A 3D channel or 3D channel group is created with the FMOD_3D flag. This flag allows a channel or channel group to have a defined position, orientation, and velocity in 3D space, set by ChannelControl::set3DAttributes. These 3D attributes can be used by DSPs on that channel or channel group, allowing them to process the signal of that channel or channel group in different ways depending on the 3D attributes' values. The most common reason for making a channel or channel group 3D is to spatialize it with a panner effect, panning and attenuating the signal to make it seem to come from a specific direction and distance.
Sounds can be set to 2D or 3D as well, by specifying the FMOD_3D flag when creating them with System::createSound. In most cases, this isn't strictly necessary - you can make any channel 2D or 3D, regardless of which of those the sound is - but setting a sound to be 2D or 3D makes that the default for all channels based on that sound.
Streaming is a way of playing sound without having to load the entire audio asset to be played into memory first. Instead, the sample data is loaded piecemeal into a ring buffer. Each piece of the sample data is loaded into the buffer shortly before it is played and overwritten again as soon as it has finished playing, ensuring that only a tiny amount of the stream's sample data is stored in memory at any given time.
The FMOD Engine supports streaming from file, memory, user callbacks, and http/shoutcast/icecast sources.
Streaming sounds are created using System::createStream or by adding the FMOD_CREATESTREAM flag to System::createSound. Each streaming sound plays exactly one instance of its associated sample data. To play multiple instances of the same piece of sample data as streams, you must open and play a stream multiple times. Each such opened stream is its own sound.
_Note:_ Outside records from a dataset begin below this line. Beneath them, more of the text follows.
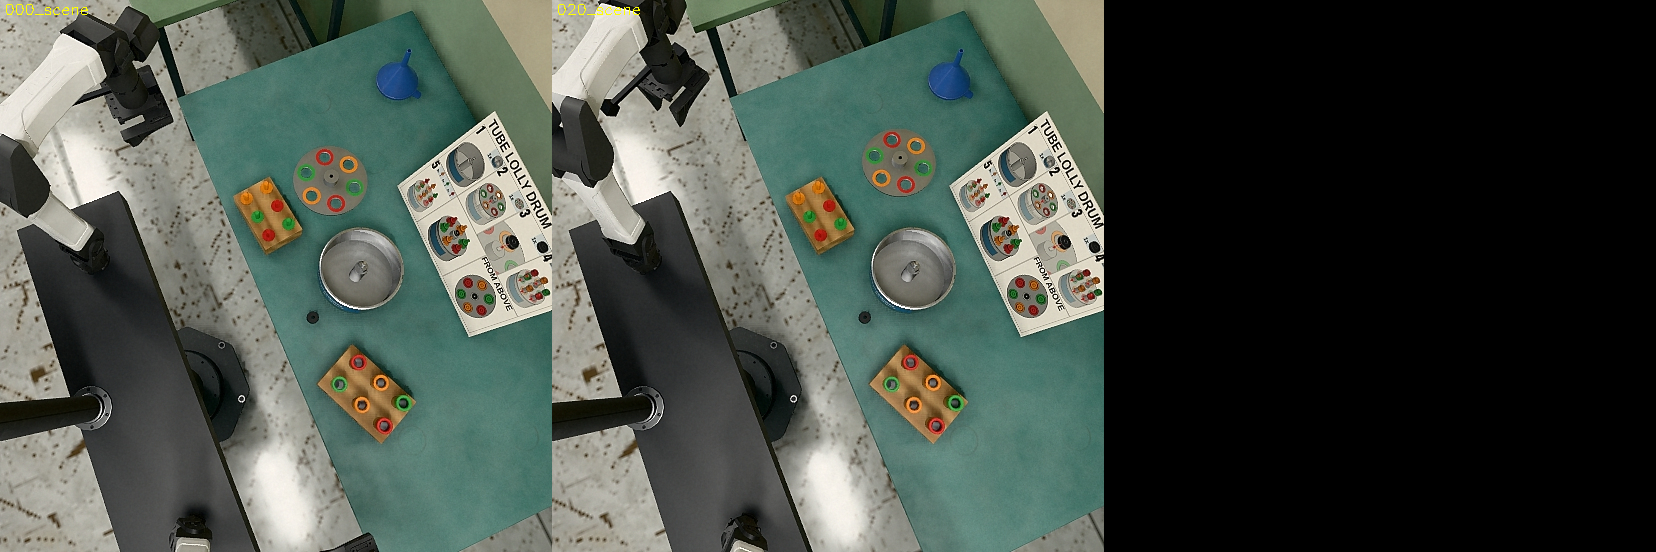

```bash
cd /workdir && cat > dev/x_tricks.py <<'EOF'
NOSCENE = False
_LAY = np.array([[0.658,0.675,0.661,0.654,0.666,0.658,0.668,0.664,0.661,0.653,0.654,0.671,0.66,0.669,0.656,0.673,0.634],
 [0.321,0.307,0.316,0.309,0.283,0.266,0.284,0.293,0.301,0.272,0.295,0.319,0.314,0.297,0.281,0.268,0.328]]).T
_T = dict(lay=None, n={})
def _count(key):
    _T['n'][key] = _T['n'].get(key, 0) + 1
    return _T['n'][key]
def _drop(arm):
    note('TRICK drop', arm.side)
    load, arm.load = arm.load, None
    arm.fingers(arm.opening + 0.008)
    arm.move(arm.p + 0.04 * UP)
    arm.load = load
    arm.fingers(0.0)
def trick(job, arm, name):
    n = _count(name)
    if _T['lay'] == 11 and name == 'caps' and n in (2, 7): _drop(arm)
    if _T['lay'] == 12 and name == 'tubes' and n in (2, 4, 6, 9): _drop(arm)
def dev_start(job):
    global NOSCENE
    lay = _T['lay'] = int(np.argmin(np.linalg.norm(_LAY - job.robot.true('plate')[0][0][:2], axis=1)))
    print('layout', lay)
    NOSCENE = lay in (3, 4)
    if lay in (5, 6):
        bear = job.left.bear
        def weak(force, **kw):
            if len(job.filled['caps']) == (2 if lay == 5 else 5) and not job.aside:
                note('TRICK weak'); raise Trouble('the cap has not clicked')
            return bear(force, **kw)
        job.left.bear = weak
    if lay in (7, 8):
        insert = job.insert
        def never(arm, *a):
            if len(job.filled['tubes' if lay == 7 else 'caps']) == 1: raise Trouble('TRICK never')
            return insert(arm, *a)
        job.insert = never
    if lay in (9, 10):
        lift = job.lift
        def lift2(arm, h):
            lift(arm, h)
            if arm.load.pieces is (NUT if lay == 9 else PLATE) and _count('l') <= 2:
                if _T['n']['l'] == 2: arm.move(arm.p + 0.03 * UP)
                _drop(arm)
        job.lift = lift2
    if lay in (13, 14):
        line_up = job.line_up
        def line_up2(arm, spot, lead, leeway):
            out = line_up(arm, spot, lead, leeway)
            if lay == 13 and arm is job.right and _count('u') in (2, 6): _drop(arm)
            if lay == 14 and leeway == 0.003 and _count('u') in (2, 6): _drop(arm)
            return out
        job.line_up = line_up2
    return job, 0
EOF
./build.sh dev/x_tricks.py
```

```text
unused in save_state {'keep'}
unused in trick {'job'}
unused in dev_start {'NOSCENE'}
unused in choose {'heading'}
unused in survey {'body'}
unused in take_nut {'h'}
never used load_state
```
Streaming sounds are mostly used for music and dialogue, though they may be used for other sounds as well.
An audio device is any piece of hardware that accepts an audio signal and behaves differently according to the signal it receives.
Most audio devices are designed to produce sound: Speakers, headphones, controller speakers, VoIP headsets, and so on. Some audio devices instead use the audio signals they receive for other purposes. For example, the vibrators in some controllers accept audio data and modulate the intensity and frequency of their vibration based on the data they receive.
The Core API is capable of outputting audio signals to audio devices.